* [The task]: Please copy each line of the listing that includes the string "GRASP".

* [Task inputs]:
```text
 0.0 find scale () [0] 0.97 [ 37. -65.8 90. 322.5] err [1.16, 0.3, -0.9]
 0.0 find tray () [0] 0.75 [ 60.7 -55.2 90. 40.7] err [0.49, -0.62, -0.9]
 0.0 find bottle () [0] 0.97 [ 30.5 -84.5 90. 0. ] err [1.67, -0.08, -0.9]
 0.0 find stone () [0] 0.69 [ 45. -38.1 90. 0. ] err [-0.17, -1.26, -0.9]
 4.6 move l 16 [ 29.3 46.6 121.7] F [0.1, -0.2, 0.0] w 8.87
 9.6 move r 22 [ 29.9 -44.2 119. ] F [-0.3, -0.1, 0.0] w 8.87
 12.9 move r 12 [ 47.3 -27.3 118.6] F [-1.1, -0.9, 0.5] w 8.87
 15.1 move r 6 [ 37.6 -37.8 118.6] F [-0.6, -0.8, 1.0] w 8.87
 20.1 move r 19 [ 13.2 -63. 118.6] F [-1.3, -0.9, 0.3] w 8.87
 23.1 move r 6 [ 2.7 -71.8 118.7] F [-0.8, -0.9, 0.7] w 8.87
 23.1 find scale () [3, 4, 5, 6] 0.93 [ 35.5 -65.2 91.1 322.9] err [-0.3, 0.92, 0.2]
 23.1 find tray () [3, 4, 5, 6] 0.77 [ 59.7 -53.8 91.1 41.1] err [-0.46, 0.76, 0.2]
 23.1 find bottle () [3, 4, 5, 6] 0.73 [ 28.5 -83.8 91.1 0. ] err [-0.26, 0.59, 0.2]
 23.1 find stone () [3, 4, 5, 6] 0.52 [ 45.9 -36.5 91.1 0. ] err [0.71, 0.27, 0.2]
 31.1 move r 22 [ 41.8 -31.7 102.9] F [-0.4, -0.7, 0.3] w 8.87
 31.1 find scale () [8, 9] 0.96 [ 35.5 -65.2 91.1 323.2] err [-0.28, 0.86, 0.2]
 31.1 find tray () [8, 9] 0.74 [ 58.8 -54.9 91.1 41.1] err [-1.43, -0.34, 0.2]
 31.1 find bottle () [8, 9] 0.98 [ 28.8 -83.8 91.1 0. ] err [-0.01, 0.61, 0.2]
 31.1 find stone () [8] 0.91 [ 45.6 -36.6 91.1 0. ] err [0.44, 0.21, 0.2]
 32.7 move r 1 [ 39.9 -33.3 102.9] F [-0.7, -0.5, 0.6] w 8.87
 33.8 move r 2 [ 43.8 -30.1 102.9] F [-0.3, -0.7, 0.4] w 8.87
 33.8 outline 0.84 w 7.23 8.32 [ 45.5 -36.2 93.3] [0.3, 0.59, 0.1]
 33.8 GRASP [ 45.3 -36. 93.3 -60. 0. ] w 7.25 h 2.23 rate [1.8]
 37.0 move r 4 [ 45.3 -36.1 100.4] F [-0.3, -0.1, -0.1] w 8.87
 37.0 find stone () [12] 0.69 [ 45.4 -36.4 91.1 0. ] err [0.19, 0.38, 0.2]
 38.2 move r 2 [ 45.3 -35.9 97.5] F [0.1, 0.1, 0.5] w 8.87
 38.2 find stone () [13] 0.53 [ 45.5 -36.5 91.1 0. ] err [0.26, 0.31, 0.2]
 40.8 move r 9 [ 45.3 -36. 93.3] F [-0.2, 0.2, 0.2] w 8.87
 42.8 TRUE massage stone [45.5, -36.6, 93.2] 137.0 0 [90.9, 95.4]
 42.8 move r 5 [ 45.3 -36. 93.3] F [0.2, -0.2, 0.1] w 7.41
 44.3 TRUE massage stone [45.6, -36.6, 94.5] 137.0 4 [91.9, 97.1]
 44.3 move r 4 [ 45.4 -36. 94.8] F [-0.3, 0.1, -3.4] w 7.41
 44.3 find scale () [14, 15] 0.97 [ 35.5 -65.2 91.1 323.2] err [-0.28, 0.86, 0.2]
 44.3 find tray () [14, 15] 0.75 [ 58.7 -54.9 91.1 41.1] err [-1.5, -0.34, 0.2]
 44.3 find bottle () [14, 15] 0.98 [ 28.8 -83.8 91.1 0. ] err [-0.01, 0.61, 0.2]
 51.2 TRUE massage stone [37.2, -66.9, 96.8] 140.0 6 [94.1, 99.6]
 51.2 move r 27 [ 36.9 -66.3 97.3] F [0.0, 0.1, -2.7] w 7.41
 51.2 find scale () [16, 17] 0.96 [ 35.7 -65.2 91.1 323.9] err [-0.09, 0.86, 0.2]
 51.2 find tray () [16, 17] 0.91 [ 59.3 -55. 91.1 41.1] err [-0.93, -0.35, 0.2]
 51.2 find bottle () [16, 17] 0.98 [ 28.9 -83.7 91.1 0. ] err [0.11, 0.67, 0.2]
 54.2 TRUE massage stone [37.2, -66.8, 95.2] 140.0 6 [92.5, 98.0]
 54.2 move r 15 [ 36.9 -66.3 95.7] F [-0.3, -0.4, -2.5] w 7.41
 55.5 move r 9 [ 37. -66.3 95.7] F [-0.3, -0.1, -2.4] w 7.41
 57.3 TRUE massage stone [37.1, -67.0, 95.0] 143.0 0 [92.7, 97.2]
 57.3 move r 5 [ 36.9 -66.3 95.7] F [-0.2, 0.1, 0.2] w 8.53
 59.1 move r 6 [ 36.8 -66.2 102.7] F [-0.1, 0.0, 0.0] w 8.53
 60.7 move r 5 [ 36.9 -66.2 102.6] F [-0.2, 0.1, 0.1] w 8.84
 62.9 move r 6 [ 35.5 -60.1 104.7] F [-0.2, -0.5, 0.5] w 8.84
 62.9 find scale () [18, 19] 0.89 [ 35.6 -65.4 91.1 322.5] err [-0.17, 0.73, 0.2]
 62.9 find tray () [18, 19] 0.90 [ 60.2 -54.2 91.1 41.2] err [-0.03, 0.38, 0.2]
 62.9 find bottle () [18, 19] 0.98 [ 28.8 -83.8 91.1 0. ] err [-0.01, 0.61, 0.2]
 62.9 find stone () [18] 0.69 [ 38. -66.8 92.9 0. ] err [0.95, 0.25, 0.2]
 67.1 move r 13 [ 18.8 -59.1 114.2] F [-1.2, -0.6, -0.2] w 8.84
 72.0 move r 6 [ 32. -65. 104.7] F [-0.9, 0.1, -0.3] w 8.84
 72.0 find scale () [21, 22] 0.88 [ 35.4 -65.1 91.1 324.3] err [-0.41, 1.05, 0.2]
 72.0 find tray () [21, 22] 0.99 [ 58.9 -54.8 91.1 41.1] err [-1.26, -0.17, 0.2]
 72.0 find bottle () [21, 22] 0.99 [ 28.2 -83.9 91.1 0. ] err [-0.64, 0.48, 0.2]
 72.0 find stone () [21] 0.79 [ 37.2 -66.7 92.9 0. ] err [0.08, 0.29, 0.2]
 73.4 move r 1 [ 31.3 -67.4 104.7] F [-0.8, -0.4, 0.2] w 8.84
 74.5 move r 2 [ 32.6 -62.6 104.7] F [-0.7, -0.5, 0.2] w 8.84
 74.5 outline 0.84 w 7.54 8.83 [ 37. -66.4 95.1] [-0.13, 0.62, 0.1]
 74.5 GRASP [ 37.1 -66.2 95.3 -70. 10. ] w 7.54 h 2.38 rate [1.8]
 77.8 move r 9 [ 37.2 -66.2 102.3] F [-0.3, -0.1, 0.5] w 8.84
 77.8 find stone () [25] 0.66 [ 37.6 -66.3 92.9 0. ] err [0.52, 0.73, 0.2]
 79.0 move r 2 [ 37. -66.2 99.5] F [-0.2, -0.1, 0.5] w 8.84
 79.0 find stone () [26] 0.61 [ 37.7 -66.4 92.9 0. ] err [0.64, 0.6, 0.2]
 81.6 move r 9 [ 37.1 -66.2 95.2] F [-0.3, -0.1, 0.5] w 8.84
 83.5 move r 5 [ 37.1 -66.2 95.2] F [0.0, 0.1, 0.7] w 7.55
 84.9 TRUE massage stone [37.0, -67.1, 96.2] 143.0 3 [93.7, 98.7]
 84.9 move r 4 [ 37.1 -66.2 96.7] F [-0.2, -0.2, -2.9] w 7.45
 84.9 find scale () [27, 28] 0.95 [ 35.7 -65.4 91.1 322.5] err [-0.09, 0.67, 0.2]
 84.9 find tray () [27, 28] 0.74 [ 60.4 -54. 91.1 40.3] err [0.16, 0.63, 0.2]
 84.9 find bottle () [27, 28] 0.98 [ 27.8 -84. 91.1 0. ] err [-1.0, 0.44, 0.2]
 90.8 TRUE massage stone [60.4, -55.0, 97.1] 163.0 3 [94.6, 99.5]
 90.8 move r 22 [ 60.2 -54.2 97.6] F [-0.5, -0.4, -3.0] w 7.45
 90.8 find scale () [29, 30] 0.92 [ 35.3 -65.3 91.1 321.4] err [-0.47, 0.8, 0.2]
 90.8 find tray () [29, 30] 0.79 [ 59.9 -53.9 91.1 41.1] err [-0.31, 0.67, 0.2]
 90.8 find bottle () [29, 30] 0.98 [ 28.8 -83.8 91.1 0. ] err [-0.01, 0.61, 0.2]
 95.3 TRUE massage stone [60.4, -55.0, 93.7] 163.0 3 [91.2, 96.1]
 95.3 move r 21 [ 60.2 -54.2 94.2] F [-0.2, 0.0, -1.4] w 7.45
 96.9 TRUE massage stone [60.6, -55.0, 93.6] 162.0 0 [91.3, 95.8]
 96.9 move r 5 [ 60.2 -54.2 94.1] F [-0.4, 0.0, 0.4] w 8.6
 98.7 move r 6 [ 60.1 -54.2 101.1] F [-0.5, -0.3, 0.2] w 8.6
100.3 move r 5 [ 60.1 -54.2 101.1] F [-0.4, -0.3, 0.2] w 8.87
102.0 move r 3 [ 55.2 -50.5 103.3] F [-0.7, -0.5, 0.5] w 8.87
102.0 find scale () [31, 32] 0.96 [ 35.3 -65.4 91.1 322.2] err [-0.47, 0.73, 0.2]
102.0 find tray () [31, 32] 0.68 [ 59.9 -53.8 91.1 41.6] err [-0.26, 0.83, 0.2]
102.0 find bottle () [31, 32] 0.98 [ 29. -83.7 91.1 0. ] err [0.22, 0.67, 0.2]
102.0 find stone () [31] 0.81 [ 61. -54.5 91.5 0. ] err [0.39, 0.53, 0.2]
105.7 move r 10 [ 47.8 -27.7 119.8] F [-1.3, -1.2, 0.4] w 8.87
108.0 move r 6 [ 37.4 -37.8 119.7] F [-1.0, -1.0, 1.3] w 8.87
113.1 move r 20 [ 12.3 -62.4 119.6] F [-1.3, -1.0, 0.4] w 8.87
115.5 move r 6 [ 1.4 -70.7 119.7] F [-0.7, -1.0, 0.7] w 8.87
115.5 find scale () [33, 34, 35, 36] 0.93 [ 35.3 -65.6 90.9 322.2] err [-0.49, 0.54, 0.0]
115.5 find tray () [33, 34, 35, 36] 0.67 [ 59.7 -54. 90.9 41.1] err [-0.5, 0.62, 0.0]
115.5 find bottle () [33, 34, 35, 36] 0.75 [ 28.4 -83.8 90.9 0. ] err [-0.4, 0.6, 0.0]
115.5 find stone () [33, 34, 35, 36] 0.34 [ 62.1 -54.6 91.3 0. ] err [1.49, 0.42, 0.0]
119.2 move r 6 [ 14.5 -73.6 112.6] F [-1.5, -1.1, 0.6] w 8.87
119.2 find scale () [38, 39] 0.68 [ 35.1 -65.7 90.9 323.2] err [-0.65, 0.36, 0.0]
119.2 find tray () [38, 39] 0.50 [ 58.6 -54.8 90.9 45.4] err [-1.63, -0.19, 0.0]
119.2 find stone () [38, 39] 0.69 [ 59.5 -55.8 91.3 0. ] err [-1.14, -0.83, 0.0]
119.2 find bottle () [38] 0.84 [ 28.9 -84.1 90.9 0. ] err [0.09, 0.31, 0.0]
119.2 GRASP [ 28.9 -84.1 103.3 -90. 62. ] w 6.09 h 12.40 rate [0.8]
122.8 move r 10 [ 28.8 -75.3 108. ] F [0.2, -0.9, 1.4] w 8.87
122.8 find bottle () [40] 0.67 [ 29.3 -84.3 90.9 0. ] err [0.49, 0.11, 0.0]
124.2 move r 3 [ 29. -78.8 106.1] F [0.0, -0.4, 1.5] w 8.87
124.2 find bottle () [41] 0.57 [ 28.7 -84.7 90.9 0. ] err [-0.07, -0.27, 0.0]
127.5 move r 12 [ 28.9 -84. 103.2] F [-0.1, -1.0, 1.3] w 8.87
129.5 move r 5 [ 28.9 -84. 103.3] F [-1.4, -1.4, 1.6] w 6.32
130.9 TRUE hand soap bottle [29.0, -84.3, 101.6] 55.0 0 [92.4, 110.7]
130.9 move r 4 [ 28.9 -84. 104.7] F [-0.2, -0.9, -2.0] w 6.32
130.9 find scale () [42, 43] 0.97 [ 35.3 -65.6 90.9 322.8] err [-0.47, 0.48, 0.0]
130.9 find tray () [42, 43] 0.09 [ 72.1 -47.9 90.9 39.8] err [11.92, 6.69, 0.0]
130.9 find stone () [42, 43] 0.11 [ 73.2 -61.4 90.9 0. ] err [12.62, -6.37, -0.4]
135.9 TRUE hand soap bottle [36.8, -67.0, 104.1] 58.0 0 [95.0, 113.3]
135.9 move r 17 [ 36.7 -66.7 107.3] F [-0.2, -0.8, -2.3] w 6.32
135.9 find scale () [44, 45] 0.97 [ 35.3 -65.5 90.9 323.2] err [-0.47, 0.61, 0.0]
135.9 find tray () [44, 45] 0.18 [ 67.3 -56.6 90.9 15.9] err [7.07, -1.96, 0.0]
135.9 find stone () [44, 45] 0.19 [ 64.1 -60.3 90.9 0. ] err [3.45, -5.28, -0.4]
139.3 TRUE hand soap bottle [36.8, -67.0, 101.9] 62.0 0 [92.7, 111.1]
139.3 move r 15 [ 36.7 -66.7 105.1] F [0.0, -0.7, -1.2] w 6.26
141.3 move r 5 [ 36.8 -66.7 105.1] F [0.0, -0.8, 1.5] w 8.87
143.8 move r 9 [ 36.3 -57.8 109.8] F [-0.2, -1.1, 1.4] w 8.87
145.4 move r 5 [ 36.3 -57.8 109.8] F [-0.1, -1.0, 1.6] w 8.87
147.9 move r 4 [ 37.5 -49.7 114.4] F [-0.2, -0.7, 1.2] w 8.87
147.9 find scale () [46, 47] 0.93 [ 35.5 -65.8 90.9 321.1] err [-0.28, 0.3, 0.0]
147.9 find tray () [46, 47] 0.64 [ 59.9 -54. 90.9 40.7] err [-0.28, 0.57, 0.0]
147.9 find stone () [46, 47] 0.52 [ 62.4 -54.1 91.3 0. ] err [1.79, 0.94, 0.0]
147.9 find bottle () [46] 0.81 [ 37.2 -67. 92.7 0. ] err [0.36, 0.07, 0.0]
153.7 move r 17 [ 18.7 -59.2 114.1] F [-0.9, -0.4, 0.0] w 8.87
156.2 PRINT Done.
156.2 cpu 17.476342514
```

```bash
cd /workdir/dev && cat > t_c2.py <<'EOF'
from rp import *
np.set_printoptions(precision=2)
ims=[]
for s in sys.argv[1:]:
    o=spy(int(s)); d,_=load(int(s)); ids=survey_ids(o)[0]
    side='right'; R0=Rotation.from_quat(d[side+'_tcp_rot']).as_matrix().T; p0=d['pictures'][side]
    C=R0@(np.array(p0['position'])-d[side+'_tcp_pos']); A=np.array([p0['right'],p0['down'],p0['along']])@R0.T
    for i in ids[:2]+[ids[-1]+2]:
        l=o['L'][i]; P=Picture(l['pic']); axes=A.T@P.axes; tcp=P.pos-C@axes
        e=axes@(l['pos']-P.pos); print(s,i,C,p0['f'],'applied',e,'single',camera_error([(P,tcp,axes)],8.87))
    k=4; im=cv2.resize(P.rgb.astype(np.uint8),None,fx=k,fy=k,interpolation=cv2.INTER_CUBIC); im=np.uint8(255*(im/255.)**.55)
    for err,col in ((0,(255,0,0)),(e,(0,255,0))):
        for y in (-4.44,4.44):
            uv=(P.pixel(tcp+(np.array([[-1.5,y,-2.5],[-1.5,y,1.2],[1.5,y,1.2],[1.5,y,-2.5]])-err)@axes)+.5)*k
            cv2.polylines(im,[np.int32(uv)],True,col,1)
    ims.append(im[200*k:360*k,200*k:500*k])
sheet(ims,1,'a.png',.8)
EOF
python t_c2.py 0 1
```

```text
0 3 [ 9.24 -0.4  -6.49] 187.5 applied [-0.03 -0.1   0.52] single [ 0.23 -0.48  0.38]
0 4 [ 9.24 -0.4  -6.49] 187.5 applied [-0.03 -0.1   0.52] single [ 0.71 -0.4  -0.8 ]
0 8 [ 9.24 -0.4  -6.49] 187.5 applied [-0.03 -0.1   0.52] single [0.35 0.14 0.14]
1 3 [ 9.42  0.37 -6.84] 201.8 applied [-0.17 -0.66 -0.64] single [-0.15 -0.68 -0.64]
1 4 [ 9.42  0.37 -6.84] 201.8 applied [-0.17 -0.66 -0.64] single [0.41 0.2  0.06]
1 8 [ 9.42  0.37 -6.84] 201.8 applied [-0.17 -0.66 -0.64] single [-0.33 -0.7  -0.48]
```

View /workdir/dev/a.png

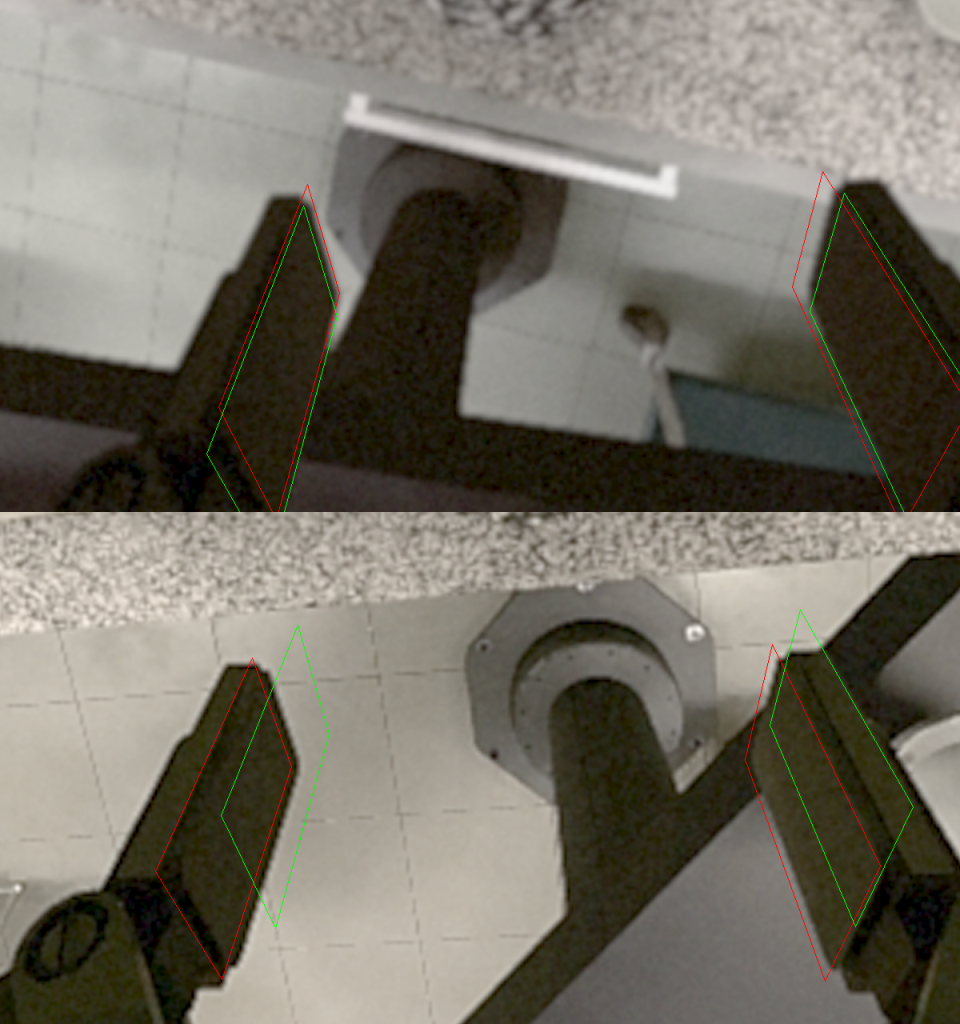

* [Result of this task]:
 33.8 GRASP [ 45.3 -36. 93.3 -60. 0. ] w 7.25 h 2.23 rate [1.8]
 74.5 GRASP [ 37.1 -66.2 95.3 -70. 10. ] w 7.54 h 2.38 rate [1.8]
119.2 GRASP [ 28.9 -84.1 103.3 -90. 62. ] w 6.09 h 12.40 rate [0.8]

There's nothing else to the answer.